Speaker: Ishier Raote, Postdoc, Malhotra LAB at the CRG, Barcelona.
Presentation
Organizers: IRB Barcelona
Date: Wednesday, April 4, 15:00h
Place: Aula Fèlix Serratosa, Parc Científic de Barcelona
Host: Ph.D students and postdocs of the C&DB programme.
Abstract
Secreted collagens compose 25% of our dry body weight and are necessary for tissue organization, skin and bone formation. But how are these bulky cargoes, that are too big to fit into a conventional COPII vesicle, exported from the ER? Our discovery of TANGO1 (Bard, Nature 2006; Saito, Cell 2009; Saito, Mol Biol Cell 2011; Santos, J Cell Biol 2016; Malhotra, Ann Rev Cell Dev Biol 2015), a ubiquitously expressed, ER-exit-site-resident, transmembrane protein, has made the pathway of collagen secretion amenable to molecular analysis.
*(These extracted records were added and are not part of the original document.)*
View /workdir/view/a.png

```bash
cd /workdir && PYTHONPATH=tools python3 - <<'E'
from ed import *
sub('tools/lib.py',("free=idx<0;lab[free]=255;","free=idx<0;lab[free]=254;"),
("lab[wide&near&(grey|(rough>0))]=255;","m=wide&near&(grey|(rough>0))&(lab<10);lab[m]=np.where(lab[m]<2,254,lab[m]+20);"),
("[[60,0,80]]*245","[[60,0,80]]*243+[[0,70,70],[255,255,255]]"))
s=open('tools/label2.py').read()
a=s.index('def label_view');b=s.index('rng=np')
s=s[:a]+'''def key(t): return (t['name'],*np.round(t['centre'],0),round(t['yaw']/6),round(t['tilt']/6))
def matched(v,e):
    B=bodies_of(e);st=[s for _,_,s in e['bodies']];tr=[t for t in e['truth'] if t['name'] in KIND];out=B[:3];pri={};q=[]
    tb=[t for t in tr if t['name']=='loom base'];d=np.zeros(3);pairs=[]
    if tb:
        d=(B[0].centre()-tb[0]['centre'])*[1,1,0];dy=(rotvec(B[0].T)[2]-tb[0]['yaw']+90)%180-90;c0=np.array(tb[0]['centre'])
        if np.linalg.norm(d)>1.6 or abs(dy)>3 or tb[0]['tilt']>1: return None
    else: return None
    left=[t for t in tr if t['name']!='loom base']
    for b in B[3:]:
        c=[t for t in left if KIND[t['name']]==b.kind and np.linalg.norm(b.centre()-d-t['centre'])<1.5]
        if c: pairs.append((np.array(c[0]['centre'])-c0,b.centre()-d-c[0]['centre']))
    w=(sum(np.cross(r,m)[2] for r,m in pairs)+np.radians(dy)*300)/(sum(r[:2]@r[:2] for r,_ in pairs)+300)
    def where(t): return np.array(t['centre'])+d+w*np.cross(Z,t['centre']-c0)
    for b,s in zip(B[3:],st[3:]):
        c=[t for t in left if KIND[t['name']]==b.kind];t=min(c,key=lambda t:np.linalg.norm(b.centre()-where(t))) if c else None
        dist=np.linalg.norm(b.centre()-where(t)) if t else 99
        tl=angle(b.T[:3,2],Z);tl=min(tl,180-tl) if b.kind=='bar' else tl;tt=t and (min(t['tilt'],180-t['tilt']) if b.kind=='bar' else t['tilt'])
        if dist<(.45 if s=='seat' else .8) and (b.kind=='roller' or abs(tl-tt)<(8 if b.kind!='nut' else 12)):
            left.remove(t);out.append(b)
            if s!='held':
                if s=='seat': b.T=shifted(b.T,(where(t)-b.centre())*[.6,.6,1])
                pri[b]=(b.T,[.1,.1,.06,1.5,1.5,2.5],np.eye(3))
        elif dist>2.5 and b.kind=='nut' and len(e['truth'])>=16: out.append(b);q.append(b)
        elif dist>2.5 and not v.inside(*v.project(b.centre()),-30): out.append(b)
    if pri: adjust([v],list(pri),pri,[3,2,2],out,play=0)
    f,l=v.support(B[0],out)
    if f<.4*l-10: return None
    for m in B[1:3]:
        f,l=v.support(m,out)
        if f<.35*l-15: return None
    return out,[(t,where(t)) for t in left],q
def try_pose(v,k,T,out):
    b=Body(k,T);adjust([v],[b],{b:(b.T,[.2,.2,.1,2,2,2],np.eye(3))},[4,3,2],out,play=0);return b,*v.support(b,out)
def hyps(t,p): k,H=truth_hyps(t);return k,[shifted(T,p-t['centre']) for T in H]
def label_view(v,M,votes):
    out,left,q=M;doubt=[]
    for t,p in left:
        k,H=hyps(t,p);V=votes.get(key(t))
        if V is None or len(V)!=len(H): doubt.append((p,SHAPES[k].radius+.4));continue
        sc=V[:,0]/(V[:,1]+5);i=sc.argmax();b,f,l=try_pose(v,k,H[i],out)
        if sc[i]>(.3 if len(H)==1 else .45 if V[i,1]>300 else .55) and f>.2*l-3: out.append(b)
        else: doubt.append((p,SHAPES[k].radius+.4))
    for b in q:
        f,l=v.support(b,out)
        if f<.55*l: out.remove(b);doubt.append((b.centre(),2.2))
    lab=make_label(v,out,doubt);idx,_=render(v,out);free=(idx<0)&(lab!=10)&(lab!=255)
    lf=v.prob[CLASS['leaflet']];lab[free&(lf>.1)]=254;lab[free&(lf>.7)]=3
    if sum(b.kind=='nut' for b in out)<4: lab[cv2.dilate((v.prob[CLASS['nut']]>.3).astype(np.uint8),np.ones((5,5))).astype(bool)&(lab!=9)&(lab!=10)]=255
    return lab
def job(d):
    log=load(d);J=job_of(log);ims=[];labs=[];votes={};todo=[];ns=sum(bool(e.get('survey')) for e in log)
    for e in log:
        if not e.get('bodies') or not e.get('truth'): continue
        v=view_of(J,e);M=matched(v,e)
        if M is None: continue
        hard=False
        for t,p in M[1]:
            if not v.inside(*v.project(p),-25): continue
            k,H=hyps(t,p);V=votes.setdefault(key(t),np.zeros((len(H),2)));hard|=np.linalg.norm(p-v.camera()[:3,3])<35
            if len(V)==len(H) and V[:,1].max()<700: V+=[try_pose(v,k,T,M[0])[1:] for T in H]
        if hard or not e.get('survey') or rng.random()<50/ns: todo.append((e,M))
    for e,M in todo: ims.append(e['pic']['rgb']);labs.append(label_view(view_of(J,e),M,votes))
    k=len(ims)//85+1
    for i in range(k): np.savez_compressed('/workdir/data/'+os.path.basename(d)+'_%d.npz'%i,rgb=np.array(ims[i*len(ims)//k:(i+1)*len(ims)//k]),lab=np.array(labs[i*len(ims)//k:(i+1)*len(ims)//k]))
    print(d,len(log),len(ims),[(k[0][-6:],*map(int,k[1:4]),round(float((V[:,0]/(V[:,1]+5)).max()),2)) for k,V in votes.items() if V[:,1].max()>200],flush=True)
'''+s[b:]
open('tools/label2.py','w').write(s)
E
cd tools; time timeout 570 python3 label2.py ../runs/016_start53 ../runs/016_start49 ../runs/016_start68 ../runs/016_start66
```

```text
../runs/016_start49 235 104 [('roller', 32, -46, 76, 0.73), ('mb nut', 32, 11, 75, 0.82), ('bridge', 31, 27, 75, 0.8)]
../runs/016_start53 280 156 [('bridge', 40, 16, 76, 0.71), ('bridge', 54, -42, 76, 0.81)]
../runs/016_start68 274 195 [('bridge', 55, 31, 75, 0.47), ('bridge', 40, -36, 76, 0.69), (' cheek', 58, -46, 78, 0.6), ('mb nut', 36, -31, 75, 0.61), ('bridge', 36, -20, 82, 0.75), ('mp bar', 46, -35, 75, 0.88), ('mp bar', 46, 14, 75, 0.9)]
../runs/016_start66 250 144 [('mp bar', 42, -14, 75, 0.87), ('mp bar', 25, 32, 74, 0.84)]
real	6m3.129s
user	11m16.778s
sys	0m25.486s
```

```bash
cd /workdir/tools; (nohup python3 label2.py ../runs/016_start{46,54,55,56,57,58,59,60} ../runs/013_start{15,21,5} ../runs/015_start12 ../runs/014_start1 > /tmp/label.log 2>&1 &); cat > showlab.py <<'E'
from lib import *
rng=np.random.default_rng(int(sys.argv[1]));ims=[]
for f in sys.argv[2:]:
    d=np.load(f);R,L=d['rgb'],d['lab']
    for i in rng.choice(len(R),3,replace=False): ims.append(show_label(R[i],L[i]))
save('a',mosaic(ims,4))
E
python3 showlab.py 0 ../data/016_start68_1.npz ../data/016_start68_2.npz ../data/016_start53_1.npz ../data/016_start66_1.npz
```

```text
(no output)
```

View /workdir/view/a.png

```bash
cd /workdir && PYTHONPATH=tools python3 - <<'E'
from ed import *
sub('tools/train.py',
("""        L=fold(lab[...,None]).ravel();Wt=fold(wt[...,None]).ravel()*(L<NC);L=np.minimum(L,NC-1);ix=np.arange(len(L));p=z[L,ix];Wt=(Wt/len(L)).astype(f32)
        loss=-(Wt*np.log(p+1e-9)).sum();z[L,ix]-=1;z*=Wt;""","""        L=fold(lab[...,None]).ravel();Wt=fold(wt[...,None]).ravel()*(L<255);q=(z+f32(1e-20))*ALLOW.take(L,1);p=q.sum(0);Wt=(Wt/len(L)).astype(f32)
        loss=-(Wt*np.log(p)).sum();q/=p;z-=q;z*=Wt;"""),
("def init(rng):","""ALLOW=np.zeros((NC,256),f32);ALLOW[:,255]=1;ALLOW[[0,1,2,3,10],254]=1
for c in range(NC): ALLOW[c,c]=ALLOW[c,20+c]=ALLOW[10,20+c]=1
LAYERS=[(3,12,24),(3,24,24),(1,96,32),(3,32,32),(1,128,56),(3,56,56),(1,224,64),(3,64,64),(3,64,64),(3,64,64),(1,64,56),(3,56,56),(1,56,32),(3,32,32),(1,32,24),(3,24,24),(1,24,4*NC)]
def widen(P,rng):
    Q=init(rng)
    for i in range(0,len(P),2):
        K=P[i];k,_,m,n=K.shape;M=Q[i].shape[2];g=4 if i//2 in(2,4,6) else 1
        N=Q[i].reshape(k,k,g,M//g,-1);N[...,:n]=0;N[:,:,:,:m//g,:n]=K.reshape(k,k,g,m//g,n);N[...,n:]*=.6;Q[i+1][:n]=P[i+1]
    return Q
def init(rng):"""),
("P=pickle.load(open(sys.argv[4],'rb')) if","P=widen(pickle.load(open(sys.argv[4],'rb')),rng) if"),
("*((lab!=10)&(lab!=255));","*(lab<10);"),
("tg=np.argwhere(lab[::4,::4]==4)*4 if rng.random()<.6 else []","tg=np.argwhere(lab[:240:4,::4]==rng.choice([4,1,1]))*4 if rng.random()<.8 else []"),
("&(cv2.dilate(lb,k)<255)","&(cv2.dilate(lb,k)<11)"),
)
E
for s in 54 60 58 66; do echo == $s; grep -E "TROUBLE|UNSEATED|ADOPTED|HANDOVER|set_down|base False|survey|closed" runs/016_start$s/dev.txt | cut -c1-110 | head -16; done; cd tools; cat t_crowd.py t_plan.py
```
TANGO1 acts as a scaffold to connect collagens in the lumen to COPII coats on the cytoplasmic side of the ER. However, the growth of the collagen containing mega transport carrier is not simply by accretion of a larger COPII-coated patch of ER membrane, but instead by rapid addition of premade small vesicles. This mode of transport carrier formation is fundamentally different from that used to produce small COPII vesicles. We have seen that TANGO1 rings the ER exit site and thus organizes a sub compartment within the ER (Nogueira, eLife 2014; Santos, eLife 2015; Raote, J Cell Biol 2017). We have now mapped all the components that work in concert along with the cargo to assemble TANGO1 into a ring (Raote Elife, 2018). Mathematical modelling, biochemistry and super resolution microscopy-based analyses of this process will be discussed.